As the battle for space amongst the 14 clubs available in each player’s bag got more and more aggressive, naturally driven by the money coming into the industry and the new competition from TaylorMade, Ping, Callaway, Cleveland, and others, speed of delivery and customization became paramount.  The players had expectations.  First it was, “get it to me next week”, then it was “get it to me tomorrow”.  Ping was the best at this.  If a player asked for a putter or a set of irons on the range Tuesday of a tournament Ping would have it by his locker Wednesday.  Sometimes a player just had to have clubs quickly. Chi Chi Rodriguez would fly from his home in Puerto Rico 3 or 4 times a year to Albany, Georgia to get a set of clubs from his favorite clubmaker.  Once, he famously sent his pilot by himself, told him the specs, and asked him to return as soon as possible.  As the competition on Tour continued to get tougher so did the competition between equipment companies.  Being tops on Tour meant being tops in sales.  Pyramid of influence was never more vital. 

The answer was to bring the equipment companies to the player, after all, not everyone was Chi Chi Rodriguez.  It wasn’t enough to outfit your Tour Rep with a few clubs, some extra grips, and maybe a few shafts. It wasn’t even enough to ship clubs overnight.
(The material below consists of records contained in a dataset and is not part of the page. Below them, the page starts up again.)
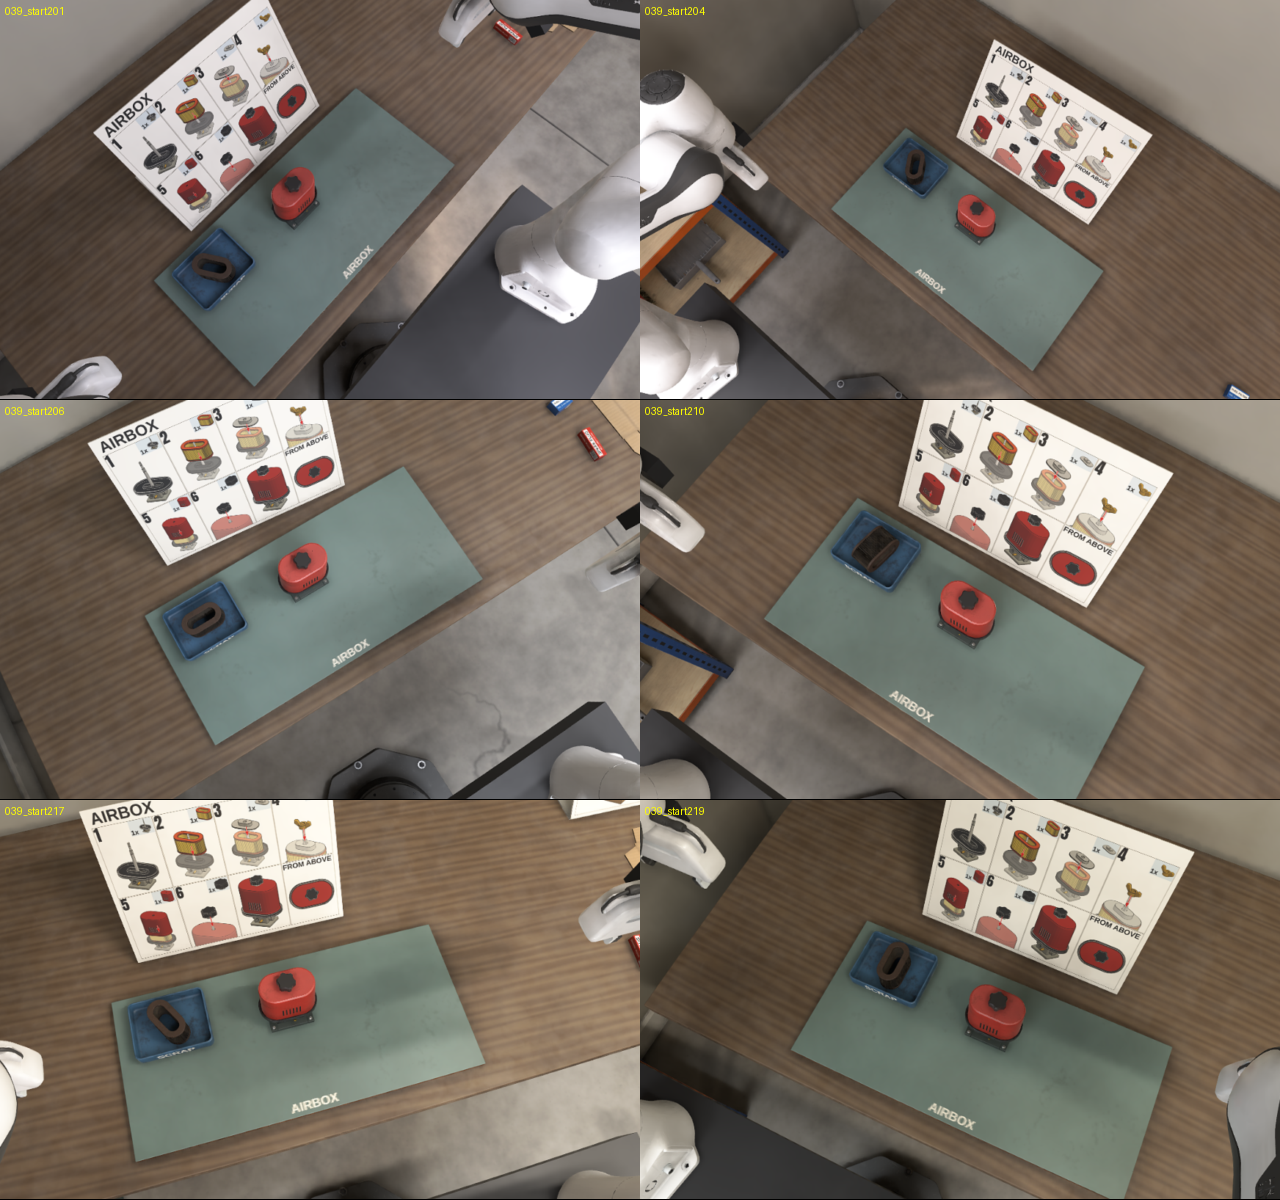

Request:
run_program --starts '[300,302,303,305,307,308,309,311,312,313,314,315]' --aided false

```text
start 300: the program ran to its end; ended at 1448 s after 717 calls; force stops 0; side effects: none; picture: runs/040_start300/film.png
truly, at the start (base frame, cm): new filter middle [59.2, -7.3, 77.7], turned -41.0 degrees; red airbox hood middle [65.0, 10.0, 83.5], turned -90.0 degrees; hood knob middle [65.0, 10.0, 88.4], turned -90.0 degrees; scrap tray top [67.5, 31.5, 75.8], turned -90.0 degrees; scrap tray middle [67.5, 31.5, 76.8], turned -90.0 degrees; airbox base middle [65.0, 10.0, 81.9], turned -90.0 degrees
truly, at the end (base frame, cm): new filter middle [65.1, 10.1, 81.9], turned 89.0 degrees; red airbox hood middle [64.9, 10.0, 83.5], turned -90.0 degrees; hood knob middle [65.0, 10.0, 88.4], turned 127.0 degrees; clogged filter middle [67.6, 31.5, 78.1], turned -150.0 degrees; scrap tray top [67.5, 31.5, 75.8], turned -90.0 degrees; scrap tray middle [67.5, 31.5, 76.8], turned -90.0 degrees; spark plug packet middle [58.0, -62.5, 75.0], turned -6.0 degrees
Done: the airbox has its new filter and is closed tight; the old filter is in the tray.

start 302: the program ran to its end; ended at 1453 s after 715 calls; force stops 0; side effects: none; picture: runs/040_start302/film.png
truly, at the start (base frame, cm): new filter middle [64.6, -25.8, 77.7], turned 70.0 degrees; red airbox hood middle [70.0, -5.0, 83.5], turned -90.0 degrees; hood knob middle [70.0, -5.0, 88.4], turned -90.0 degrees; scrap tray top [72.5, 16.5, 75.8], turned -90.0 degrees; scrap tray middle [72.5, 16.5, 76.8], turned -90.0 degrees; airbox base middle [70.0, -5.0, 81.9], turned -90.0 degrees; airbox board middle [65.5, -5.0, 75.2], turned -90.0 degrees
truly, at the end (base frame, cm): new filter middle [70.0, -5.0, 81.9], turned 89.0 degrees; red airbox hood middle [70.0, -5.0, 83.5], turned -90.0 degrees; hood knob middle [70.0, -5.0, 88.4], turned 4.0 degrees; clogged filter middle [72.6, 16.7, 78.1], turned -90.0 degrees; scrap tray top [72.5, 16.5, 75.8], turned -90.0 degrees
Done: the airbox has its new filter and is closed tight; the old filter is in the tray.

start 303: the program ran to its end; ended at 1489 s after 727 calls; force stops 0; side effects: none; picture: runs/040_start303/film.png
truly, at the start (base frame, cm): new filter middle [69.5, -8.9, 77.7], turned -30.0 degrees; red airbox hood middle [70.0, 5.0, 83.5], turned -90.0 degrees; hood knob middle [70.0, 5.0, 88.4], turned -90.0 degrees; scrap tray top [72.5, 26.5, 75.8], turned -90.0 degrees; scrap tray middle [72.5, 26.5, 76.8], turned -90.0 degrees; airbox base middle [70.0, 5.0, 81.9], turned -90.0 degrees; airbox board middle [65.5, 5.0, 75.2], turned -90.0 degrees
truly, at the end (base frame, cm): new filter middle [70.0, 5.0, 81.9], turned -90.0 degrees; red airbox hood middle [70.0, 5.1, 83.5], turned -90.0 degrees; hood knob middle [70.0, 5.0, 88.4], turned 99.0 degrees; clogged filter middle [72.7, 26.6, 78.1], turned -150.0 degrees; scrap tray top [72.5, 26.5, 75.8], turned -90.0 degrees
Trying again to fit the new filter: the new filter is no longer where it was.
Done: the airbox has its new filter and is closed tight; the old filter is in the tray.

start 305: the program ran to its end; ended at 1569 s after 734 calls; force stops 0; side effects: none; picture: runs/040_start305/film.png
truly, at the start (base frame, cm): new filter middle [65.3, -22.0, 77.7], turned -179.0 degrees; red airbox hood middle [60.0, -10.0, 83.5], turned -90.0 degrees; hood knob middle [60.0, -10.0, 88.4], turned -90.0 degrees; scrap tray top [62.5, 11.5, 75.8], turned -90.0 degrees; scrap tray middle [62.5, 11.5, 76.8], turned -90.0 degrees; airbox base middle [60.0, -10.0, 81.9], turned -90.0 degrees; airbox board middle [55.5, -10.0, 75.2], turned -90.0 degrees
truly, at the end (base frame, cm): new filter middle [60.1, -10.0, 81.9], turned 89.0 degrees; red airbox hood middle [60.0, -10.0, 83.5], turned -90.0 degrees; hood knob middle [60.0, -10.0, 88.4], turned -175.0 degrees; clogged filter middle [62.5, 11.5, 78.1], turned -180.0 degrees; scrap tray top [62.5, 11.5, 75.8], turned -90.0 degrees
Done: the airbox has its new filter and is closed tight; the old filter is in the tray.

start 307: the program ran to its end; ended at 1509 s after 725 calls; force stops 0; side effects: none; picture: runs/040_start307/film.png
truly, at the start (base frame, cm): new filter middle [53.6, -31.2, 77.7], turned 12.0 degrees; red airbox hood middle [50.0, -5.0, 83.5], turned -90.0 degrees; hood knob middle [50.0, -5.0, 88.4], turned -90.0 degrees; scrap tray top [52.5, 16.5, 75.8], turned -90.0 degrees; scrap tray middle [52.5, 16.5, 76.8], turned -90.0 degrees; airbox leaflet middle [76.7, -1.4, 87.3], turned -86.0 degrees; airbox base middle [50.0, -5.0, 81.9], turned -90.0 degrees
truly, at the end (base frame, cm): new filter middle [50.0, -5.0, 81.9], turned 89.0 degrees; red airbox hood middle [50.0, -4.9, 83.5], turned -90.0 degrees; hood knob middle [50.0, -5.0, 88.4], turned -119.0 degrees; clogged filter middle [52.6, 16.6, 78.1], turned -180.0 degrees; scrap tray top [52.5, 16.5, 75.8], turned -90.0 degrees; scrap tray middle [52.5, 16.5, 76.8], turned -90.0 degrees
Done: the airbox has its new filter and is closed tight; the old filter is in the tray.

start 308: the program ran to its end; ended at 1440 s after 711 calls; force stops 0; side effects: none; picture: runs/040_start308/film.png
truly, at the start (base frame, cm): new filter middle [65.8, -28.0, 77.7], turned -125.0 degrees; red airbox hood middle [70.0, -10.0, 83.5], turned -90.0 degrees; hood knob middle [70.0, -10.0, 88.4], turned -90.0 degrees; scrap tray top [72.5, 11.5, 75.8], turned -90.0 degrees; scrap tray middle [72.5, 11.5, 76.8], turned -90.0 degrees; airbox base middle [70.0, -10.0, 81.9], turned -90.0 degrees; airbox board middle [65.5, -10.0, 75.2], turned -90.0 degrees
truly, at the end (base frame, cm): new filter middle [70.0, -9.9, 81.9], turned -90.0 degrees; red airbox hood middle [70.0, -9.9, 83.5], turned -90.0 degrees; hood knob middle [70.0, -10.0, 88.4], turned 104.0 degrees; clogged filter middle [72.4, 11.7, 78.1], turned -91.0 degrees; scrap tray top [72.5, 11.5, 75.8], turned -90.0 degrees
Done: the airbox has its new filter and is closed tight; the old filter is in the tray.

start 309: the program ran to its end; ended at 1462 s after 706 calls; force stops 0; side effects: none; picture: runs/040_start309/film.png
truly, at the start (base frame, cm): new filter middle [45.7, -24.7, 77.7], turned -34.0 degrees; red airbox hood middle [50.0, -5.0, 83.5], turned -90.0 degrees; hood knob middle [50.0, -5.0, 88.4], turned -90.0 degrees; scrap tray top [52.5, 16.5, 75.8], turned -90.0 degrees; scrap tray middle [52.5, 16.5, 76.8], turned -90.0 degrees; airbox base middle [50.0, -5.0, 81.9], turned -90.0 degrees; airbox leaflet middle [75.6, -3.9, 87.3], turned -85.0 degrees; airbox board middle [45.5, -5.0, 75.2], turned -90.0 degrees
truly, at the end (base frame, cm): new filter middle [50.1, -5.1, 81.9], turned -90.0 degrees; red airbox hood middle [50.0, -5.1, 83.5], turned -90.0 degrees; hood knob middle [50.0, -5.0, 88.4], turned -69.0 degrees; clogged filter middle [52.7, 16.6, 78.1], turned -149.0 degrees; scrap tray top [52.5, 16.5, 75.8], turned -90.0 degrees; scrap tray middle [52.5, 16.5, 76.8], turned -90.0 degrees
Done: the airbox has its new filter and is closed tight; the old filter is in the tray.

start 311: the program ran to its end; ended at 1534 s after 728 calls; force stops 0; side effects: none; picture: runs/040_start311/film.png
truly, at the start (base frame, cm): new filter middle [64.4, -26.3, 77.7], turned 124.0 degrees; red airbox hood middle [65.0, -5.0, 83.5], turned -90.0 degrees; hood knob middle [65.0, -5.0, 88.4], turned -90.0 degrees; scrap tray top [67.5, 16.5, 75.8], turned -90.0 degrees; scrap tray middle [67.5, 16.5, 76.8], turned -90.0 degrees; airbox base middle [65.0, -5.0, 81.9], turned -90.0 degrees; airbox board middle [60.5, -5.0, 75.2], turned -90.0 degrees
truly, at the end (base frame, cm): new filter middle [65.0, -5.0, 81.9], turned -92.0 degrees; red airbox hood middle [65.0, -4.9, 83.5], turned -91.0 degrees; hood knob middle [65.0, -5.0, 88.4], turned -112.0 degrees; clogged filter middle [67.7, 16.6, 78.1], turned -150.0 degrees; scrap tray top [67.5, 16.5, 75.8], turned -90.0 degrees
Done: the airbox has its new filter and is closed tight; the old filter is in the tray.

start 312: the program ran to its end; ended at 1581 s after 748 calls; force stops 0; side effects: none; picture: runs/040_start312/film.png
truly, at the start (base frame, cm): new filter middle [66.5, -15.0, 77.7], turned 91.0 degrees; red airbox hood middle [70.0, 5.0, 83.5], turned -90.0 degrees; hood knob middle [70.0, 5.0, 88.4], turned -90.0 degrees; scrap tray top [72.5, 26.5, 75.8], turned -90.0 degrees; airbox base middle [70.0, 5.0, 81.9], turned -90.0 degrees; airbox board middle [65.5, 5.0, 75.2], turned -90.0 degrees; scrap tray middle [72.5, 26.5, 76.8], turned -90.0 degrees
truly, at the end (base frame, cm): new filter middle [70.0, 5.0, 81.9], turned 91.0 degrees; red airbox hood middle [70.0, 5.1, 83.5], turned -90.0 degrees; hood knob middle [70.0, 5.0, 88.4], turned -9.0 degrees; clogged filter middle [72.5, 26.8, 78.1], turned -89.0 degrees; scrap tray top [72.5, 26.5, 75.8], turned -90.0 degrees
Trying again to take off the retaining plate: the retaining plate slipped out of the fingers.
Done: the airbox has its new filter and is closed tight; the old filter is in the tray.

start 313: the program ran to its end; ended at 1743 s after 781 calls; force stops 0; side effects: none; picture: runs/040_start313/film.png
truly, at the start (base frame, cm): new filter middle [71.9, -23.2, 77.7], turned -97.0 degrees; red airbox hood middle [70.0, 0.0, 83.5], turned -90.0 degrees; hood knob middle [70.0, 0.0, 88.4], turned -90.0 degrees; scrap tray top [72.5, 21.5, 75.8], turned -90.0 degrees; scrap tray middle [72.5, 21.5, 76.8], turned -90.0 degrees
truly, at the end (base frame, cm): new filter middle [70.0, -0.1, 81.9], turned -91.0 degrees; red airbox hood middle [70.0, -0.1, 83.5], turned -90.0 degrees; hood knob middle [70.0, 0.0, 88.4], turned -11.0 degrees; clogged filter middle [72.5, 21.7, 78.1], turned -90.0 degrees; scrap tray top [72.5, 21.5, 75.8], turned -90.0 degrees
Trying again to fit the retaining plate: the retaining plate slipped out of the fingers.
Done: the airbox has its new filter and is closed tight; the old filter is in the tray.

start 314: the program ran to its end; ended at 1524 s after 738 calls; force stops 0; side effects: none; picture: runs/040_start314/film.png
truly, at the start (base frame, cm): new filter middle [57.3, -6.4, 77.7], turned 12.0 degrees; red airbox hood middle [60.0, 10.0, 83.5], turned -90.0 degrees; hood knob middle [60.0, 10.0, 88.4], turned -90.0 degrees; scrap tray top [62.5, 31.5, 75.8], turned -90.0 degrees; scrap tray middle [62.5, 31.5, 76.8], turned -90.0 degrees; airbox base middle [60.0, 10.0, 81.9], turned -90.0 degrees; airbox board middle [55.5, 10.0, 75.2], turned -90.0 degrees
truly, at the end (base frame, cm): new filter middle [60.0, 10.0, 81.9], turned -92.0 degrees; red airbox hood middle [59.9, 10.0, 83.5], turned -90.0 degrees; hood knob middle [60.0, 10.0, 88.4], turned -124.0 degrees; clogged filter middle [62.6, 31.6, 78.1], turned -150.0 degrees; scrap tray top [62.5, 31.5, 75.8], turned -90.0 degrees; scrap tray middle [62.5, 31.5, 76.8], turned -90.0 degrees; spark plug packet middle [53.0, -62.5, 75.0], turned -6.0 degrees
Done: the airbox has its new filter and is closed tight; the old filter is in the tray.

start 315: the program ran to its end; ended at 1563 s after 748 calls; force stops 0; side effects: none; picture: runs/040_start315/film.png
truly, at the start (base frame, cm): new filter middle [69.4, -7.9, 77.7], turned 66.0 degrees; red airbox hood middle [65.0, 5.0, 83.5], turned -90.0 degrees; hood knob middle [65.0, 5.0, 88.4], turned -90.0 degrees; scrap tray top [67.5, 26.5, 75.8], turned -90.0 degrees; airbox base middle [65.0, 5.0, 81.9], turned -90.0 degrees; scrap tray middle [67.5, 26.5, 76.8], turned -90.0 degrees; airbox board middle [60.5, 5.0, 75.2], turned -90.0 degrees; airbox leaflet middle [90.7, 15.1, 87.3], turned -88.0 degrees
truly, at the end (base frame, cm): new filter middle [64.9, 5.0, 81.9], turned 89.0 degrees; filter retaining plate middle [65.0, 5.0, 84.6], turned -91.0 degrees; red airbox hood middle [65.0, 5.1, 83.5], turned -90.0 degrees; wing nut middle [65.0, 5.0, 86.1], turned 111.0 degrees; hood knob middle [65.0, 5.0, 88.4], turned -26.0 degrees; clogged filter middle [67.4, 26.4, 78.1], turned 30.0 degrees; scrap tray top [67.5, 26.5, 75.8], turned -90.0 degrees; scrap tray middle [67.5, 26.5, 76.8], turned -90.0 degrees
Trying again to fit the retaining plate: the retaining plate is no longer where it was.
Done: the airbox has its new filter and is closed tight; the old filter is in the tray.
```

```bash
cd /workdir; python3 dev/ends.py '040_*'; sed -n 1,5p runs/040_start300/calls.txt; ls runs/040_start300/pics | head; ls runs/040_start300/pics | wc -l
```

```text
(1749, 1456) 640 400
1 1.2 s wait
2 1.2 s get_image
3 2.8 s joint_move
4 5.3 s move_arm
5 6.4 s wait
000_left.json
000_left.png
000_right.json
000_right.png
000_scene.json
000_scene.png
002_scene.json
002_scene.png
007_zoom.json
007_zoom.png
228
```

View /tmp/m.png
Now companies had to basically manufacture clubs on site.  Mizuno had the early concept with its Winnebago.  The Tour Trailer was born.  In its infancy in the 70’s and 80’s, companies experimented with vans and trailers, by the 90’s and 2000’s the big companies had graduated to 18 wheelers.  Today, every major equipment company has a trailer, some larger than others, and all of them capable of building a custom golf club, even a full set, in about half an hour.  They are stocked with a variety of shafts, grips, and clubheads. Oh, and wrenches, grip tape, saws, and 5-minute epoxy! 

So now a player can hit balls on the range with an equipment specialist using a Trackman, walk to a manufacturer’s trailer, place an order, hang out for a few minutes, get handed his brand-new club (or repaired one), and off he’d go.  You’d think that would be enough, right?  Well, how’s this for service?  You might have noticed that the Honda Championship didn’t have that great of a field.  What’s odd about that is the number of residents that didn’t play even though they live in the neighborhood.  If the players in The Honda’s zip code held a resident’s only block party people like Tiger, Rory, Justin Thomas, Daniel Burger, Brooks Koepka, and Dustin Johnson could attend.  For one reason or another, none of these guys played the Honda. (Tiger and Brooks are hurt.)  I don’t know if any hot dogs were served, but TaylorMade basically threw said party.  They drove the TaylorMade Tour Trailer, which is one great big 18-wheeler, from The Honda to DJ’s house, parked it in the driveway and made sure the #1 player in the world was happy with his equipment. No word on which neighbors came by, it was a private party.